[ad_1]
For decades, expert consensus has been quietly working to exclude politicians from digital policy regulation—a libertarian attitude that distrusts the state’s heavy-handed approach but welcomes technocratic levity. The argument is that this prevents “politicization” and ensures policy continuity throughout the electoral cycle. It is now clear that this stance is not only unsustainable but also anti-democratic. Over the past five years, widespread digitalization has transformed technology into a medium of power and access. Online platforms, smartphones, telecom networks and data centers are part of the lives of ordinary Indians. As the general election approaches, what can political parties offer voters in their manifestos?
Five years ago, when Indians went to the polls, technology was just an afterthought. Except for the Bharatiya Janata Party (BJP) and the Indian National Congress (INC), few political parties have paid much attention to or commented on this. The BJP emphasizes technology as a catalyst for economic and social goals, including enhancing the delivery of rights and increasing farm incomes, but limits its comments on digitalization to promoting connectivity in panchayats.
In contrast, the INC outlines more ambitious digital rights reforms, addressing access, freedom of expression and privacy issues in dedicated chapters. Apart from this, five political parties stand out: All India Trinamool Congress (AITC) and Communist Party of India (Marxist) support surveillance law reform; Dravida Munnetra Kazagam (DMK) vows to curb obscene content on social media; Aam Aadmi The Samajwadi Party (AAP) supports expanding the use of CCTV; the Samajwadi Party (SP) aims to accelerate the NATGRID mass surveillance programme. If the manifestos of 2019 are any measure, the articulation of how digital technology affects our political thinking and campaigning today is meager.

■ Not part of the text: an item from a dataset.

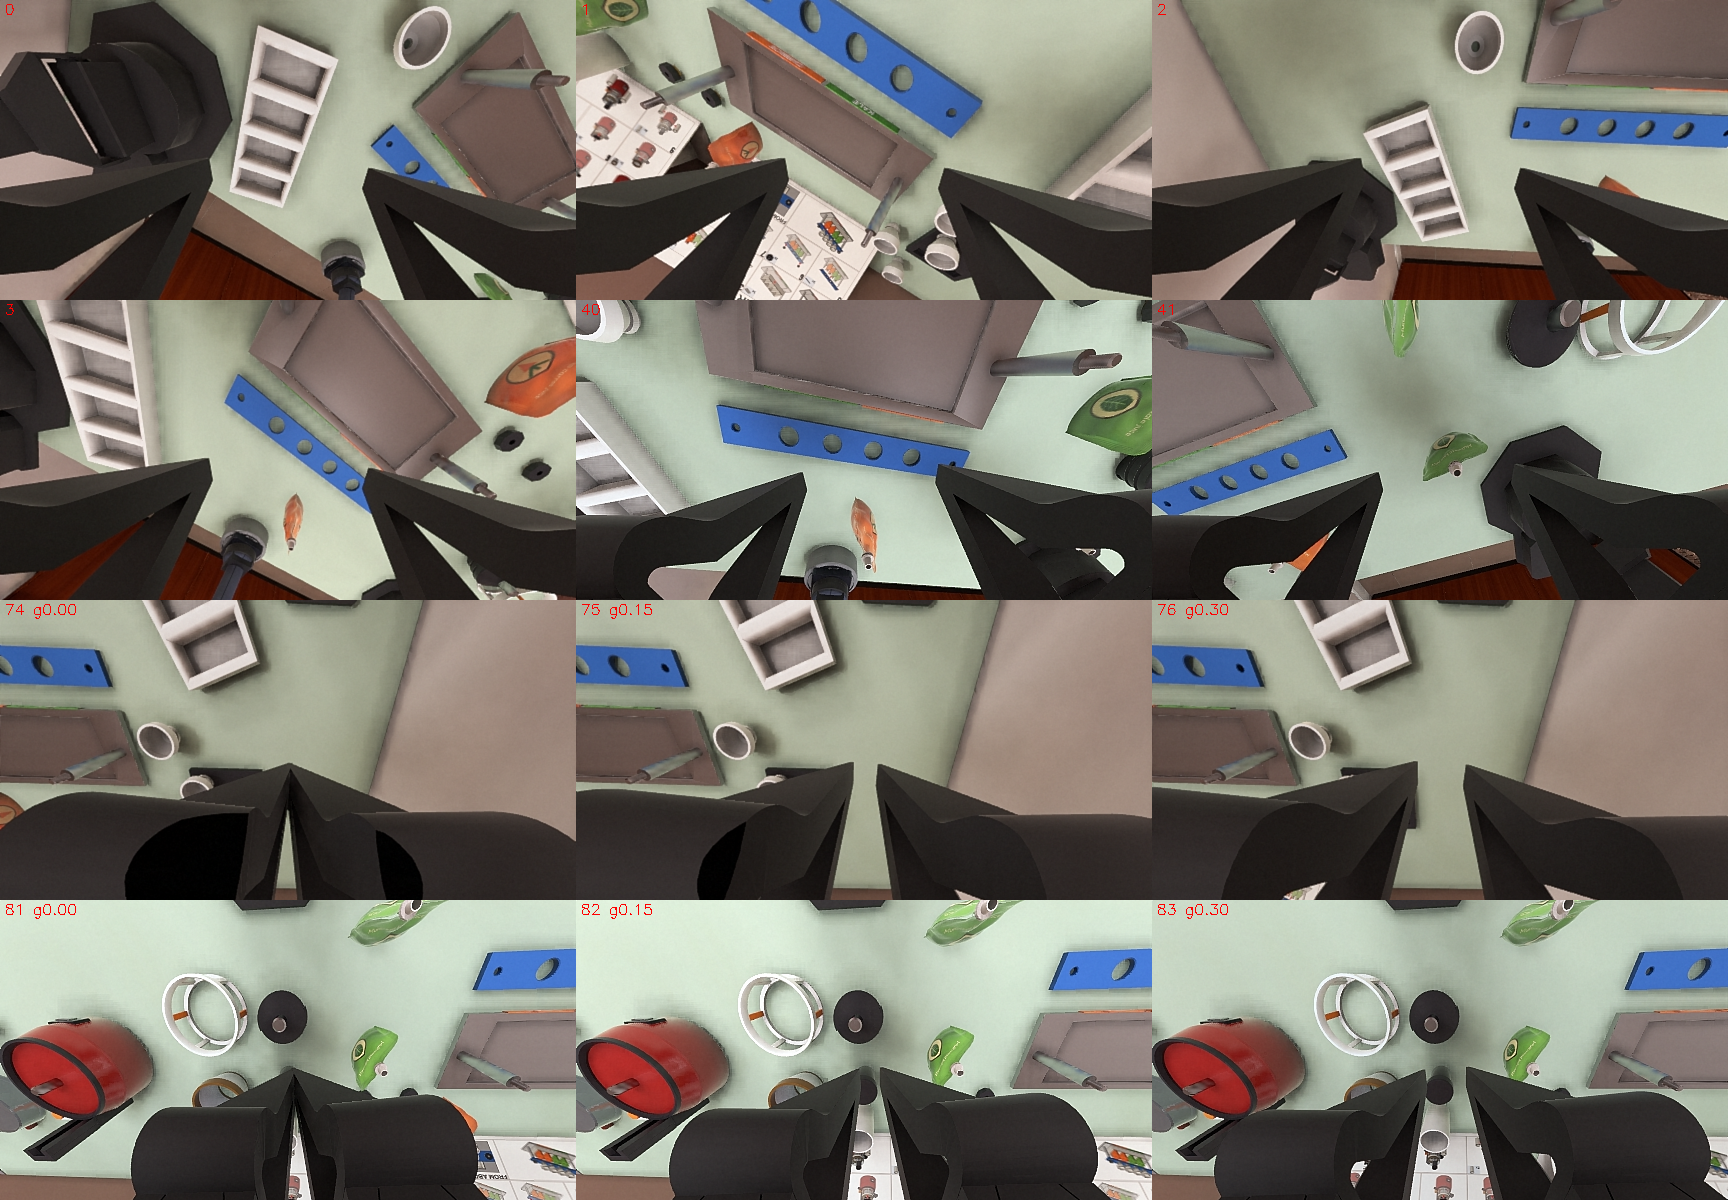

According to the latest data from TRAI, as of December 31, 2023, the number of broadband subscribers in India was 904.54 million. India also has one of the lowest data rates in the world. While the BJP may see this as a victory for its “Digital India” policy, other parties need to highlight the unfairness and uneven distribution of growth. It is mainly concentrated in urban, male, and high-income groups, and most people still do not have access to the Internet. They may also address sluggish growth in broadband connections and smartphone sales over the past year, or suboptimal delivery of BharatNet and the federal government’s PM-WANI program. This can provide the basis for proposals to advance social justice through digitalization and technology. Here, while state elections, particularly in Rajasthan and Kerala, have seen the promise and delivery of smartphone and mobile internet schemes, the political discussion around the issue remains underdeveloped. So far, politicians of all stripes have failed to address the need for universal connectivity as a catalyst for social and economic mobility among poor metropolitan and semi-urban voters.
The provision of broadband connections is inextricably linked to the state’s forceful deprivation of it. Despite the enactment of the Telecommunications Act 2023, there have been few changes to the regulation of network shutdowns. Over the past five years, authorities have exercised this power over Jammu and Kashmir, Manipur and Rajasthan. Most of the orders are for mobile internet access, which has a significant impact on millions of low-income Indians who rely on smartphones rather than wired desktop computers. This situation requires the distillation of intensive policy debates into mainstream discourse and the careful balancing of state power and irrational national security claims. Beyond internet access, cutting-edge issues are also up for public discussion: forced digitization of public and welfare services; use of free and open-source software; mass surveillance of citizens; online fear, abuse and hate speech against women and minorities; Data breaches, predatory lending apps and cyber theft; and the hoarding of personal data through technology platforms.
Many may question the importance of digital technology in party manifestos and express doubts about the Indian electorate. In a political landscape dominated by caste, religion, ideology and the personality of the prime minister, the prospect of voters prioritizing lofty policy promises seems remote. However, a Center for Social and Economic Progress (CSEP) report on public health last year found that while voters considered public health less important than employment, at the same time, “a majority of voters said the availability of medical facilities affected their health.” Voting choice to some extent.” Likewise, technologies critical to employment, health, and modern life are becoming increasingly important.
Currently, Indian voters do not even have a choice on the issue, leaving aside issues of trust or the ability of a party to implement its manifesto once it comes to power.
The lack of political parties is reflected in the lack of voters. It contributes to a vicious cycle that disconnects the development of digital society from its democratic representation. Therefore, while wider attacks occur through digital technologies such as spyware and censorship, protests remain limited to digital rights activists, journalists and human rights defenders. While no party will win the next election on the strength of its technological promises, now is a good time for them to offer an alternative digital vision.